The funding agreement reached this week runs out by the end of September, requiring another measure to keep operations going. That the GOP could extract concessions in that battle that they couldn’t in the current, favorable, political climate seems unlikely.

The White House is not content, however, to simply let politics run its course. An administration official stressed that the president would make a big push, in the coming months, to implement the provisions of his budget outline that address Medicare directly. This could be done separately or in coordination with the larger budget debates.

But the purpose is the same: to contrast the president’s plan, “which strengthens the [Independent Payment Advisory Board] to help lower Medicare costs,” with the plan endorsed by Republicans, “which keeps the cuts to Medicare [as included in the president’s health care law] in place but gets rid of the subsidies, re-opens the [prescription drug] doughnut hole, and axes small business tax credits,” the official said. “We think we can win that contrast.”

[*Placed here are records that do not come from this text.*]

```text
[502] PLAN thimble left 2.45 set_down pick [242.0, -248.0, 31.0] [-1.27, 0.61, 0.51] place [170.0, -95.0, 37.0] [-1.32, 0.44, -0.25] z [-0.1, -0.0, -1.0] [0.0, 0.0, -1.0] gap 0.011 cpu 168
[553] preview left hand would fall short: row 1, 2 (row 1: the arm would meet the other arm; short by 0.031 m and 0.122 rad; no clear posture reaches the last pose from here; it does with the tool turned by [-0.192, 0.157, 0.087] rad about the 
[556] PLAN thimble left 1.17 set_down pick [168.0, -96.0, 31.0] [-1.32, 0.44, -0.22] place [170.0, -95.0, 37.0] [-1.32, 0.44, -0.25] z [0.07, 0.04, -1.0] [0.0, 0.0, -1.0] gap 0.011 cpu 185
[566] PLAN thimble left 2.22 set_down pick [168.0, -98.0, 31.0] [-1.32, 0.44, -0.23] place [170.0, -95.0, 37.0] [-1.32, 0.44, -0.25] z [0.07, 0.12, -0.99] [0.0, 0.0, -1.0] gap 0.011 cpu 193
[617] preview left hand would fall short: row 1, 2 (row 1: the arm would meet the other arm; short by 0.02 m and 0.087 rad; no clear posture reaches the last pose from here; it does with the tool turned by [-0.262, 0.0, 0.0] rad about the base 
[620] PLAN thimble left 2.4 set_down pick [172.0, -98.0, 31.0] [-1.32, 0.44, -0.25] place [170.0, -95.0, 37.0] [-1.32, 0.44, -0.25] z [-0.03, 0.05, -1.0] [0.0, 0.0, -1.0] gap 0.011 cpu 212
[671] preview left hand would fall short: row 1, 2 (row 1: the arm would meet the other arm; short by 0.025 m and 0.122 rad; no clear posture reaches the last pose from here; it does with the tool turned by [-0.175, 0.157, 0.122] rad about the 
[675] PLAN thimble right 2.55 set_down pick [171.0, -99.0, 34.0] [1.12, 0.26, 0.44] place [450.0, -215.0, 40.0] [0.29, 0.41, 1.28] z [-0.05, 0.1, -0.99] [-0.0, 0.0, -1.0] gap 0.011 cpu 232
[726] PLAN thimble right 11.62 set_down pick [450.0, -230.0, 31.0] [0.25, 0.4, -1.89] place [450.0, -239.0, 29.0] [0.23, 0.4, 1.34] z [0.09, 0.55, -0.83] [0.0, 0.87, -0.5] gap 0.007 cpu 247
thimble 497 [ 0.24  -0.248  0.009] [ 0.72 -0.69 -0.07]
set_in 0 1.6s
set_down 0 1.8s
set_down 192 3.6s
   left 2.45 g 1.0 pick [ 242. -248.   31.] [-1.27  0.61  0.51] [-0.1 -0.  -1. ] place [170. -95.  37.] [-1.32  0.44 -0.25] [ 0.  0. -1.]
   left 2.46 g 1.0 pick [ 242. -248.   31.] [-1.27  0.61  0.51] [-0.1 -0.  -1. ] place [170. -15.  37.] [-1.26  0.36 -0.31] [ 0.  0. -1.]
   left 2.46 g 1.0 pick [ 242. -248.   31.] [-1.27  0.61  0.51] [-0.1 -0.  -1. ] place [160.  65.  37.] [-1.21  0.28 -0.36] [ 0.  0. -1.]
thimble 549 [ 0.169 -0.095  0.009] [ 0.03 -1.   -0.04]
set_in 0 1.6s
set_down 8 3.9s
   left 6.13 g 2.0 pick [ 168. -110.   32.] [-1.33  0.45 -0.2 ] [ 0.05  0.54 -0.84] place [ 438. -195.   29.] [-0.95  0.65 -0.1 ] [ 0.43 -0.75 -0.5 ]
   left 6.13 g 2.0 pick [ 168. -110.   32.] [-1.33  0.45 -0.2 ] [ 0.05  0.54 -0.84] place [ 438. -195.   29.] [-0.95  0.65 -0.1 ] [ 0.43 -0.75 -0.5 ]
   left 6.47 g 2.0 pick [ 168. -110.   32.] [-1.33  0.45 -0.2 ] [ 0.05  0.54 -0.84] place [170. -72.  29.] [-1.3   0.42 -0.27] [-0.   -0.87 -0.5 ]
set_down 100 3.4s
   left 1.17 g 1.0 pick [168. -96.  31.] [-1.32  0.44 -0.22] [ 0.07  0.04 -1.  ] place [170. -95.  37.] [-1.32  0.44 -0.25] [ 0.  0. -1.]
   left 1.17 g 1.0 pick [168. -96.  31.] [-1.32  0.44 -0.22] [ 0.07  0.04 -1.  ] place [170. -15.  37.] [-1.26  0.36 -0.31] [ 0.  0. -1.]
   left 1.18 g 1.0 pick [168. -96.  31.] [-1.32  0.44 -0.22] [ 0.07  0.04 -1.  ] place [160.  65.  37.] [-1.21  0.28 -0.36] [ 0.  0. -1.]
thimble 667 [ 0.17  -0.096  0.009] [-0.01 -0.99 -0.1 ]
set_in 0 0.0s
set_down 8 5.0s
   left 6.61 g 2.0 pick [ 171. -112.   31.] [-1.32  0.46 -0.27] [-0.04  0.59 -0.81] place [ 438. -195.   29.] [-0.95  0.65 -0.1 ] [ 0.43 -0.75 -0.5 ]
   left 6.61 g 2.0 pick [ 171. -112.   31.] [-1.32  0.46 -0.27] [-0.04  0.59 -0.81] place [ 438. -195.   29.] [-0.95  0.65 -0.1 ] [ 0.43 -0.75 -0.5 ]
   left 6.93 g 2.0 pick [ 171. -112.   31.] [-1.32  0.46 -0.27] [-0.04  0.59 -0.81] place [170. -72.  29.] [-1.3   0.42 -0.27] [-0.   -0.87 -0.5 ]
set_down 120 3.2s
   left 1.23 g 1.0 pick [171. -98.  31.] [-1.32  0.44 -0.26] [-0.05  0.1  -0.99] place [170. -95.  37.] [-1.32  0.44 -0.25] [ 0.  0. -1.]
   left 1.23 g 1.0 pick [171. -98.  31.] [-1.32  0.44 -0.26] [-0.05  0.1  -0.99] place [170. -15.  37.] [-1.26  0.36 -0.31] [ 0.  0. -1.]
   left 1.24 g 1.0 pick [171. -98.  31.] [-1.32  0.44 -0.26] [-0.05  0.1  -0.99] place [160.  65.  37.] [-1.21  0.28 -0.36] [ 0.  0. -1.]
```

In the meantime, the law will undergo further tinkering. As part of the continuing resolution passed this week, $3 billion in cuts were made from a program that establishes health care co-ops -- an idea championed by Sen. Kent Conrad (D-N.D.) but never loved by the White House. The deal also axed a plan favored by Sen. Ron Wyden (D-Ore.), which was designed to make it easier for employees to scrap their employer-provided insurance in order to buy coverage in public exchanges. Separately, Congress passed a fix to a burdensome tax-filing requirement that no politician seemed to support.

The alterations were political as well as policy-oriented. On Thursday, a new non-governmental group called Know Your Care launched for the purposes of defending the law from attack during the 2012 election cycle and advocating on its behalf through 2014, when implementation begins. Allied groups took their cues as well, arguing that while they were aware the budget fight played out in their favor, it was hardly a time to hail health care reform’s permanence.

“The health care community mostly dodged a bullet on the Affordable Care Act,” said Ethan Rome, executive director of Health Care for America Now. “But this was a skirmish. The real fights come later. They come with the battle over the 2012 budget.”